A familiar confession, and a real question
Across much of Western church history, churches have used a classic confession of Christian faith: the Athanasian Creed (also called the Quicumque Vult). 1 It famously uses the language of “Trinity” and calls this “Unity in Trinity” something that “is to be worshipped.”
“We worship one God in Trinity, and Trinity in Unity… the Father is Almighty; the Son Almighty; and the Holy Ghost Almighty… And yet they are not three Gods; but one God… the Unity in Trinity, and the Trinity in Unity, is to be worshipped.” 2
These words can feel dense, even when they are familiar. Creeds are often sincere attempts to summarize faith, but this series will begin one step earlier: with Jesus’ own words. Worship is not meant to be blind or merely inherited habit; it is meant to be rooted in understanding, shaped by Scripture.
Worship Under Empire
In the first-century world, worship was not only private devotion; it also functioned publicly, shaping loyalty, identity, and social order. In many cities across the Roman world, temples, festivals, and public honors trained people to speak about “worthiness,” “salvation,” and “lordship” in ways that could serve the empire’s story of power and peace. 5
One concrete example is what historians call the “imperial cult”: civic rituals that honored the emperor and Rome through temples, images, priesthoods, festivals, and offerings (often framed as acts done “for” the emperor’s welfare and the city’s stability). In that world, worship-language could become a loyalty-language. And Rome was not the first empire to sacralize power: older empires also blended throne and temple in their own ways: Babylonian royal ideology, Persian “king of kings” claims grounded in divine favor, and Greek/Hellenistic ruler cults that offered cultic honors to kings and queens. 6
John’s Gospel quietly places Jesus inside that world and refuses to let the empire have the last word.

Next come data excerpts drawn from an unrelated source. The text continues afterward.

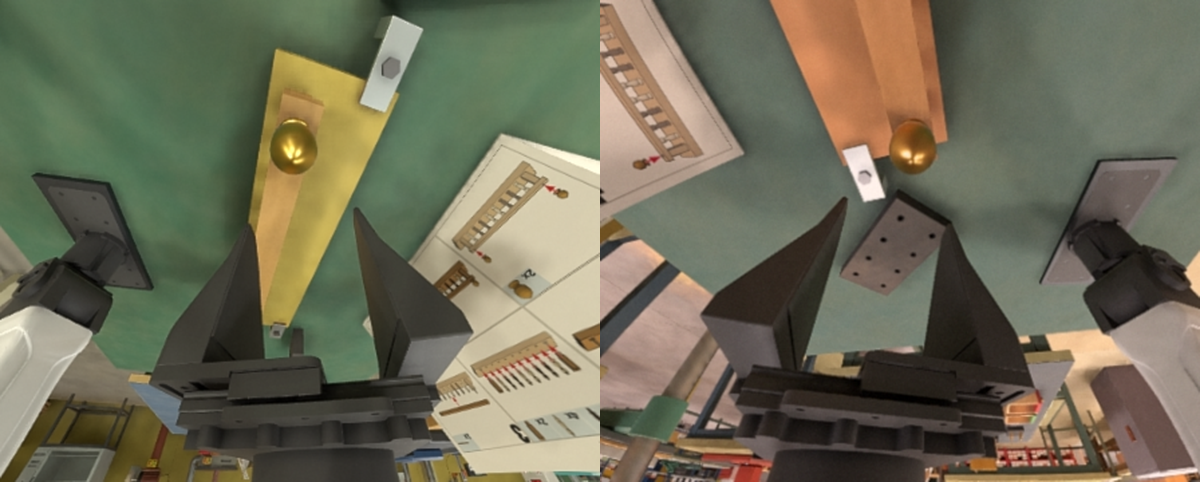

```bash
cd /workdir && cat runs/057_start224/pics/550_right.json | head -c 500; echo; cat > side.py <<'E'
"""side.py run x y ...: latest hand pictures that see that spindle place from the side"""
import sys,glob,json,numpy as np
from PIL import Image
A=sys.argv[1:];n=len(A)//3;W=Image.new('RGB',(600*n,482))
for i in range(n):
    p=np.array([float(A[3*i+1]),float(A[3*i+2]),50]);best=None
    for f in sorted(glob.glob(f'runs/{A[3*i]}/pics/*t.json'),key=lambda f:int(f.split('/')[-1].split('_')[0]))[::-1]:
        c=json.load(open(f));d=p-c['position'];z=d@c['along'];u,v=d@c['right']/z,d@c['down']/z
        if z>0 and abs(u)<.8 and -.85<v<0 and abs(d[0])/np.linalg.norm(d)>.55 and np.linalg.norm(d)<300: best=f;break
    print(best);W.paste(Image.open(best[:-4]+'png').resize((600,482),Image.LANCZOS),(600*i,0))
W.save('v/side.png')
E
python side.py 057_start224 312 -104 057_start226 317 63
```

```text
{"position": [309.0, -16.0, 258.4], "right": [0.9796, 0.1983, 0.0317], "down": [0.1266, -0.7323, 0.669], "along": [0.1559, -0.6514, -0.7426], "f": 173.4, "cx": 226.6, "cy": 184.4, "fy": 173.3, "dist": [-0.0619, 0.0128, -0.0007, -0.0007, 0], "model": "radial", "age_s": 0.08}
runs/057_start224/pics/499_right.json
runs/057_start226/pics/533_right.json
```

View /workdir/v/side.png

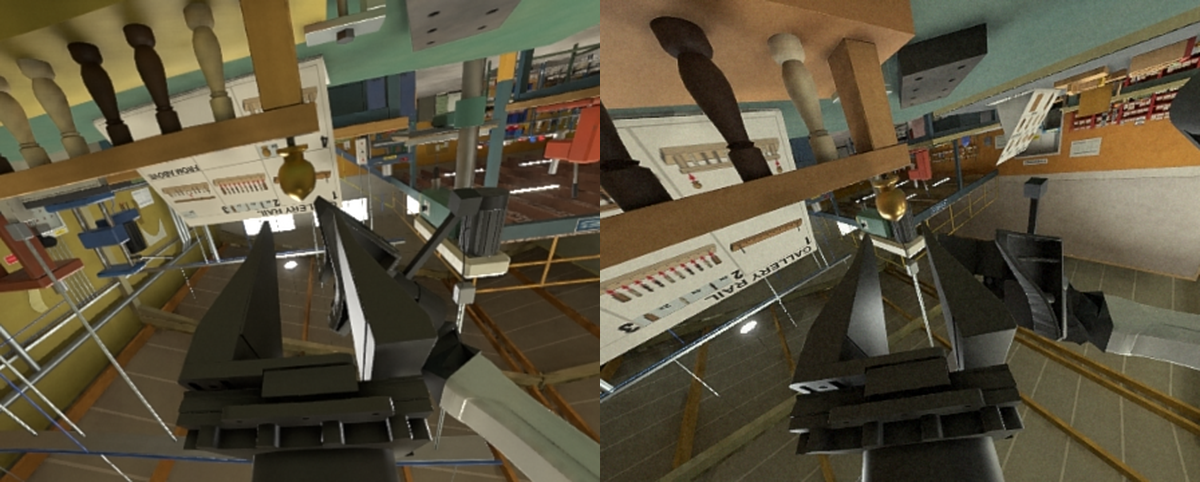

In fact, later in the same John 4 story, the Samaritan townspeople call Jesus “the Savior of the world” (John 4:42), a title that carried imperial associations. And they welcome him in a way that echoes how dignitaries were publicly received. 3 That does not turn the Gospel into propaganda; it sharpens the Gospel’s claim: if Jesus is “Savior of the world,” then worship and honor are being redirected away from imperial claims and toward the God whom Jesus reveals.
This is also why Revelation 4–5 matters so much in a world saturated with empire symbols. Revelation stages a throne-room where the language of “worthy” is not captured by any ruler, image, or system of domination; it is directed to God and to the Lamb. Read in its Roman setting, this worship becomes a kind of re-training: forming people whose devotion is not available for imperial use. 4
Who receives worship in the Biblical vision
1) God the Father

Jesus names the Father as the one to be worshipped:
“The true worshippers shall worship the Father” (John 4:21, 23).
In Revelation’s throne-room vision, worship is directed to the One “who sits on the throne”:
“Worthy are You, our Lord and our God, to receive glory and honor and power; for You created all things, and because of Your will they existed, and were created.” (Revelation 4:11 NASB)
2) Jesus Christ, the Son
The New Testament also presents Jesus as receiving worship and honor. God himself commands angels to worship the Son:
“And again, when God brings his firstborn into the world, he says, “Let all God’s angels worship him.” (Hebrews 1:6 NIV)
The Psalms frame the proper human response to God’s royal Son in worship-language:
“Pay homage to the Son or He will be angry and you will perish in your rebellion, for His anger may ignite at any moment. All those who take refuge in Him are happy.” (Psalm 2:12 HCSB)
In the Gospels, worship is offered to Jesus:
“And those who were in the boat worshiped Him, saying, “You are truly God’s Son!” (Matthew 14:33 NASB)
And Jesus explicitly ties honoring the Son to honoring the Father:
“so that all will honor the Son just as they honor the Father. The one who does not honor the Son does not honor the Father who sent Him.” (John 5:23 NASB)
So what are we learning?
At the simplest, scriptural level, worship is not scattered everywhere. It is disciplined and directed, even in a world where empires compete for honor and allegiance. The Bible consistently refuses worship of created beings, even when they are powerful or impressive (see Revelation 19:10 KJV). And when Scripture names who is “worthy,” it keeps returning to God and His Son (Revelation 4–5).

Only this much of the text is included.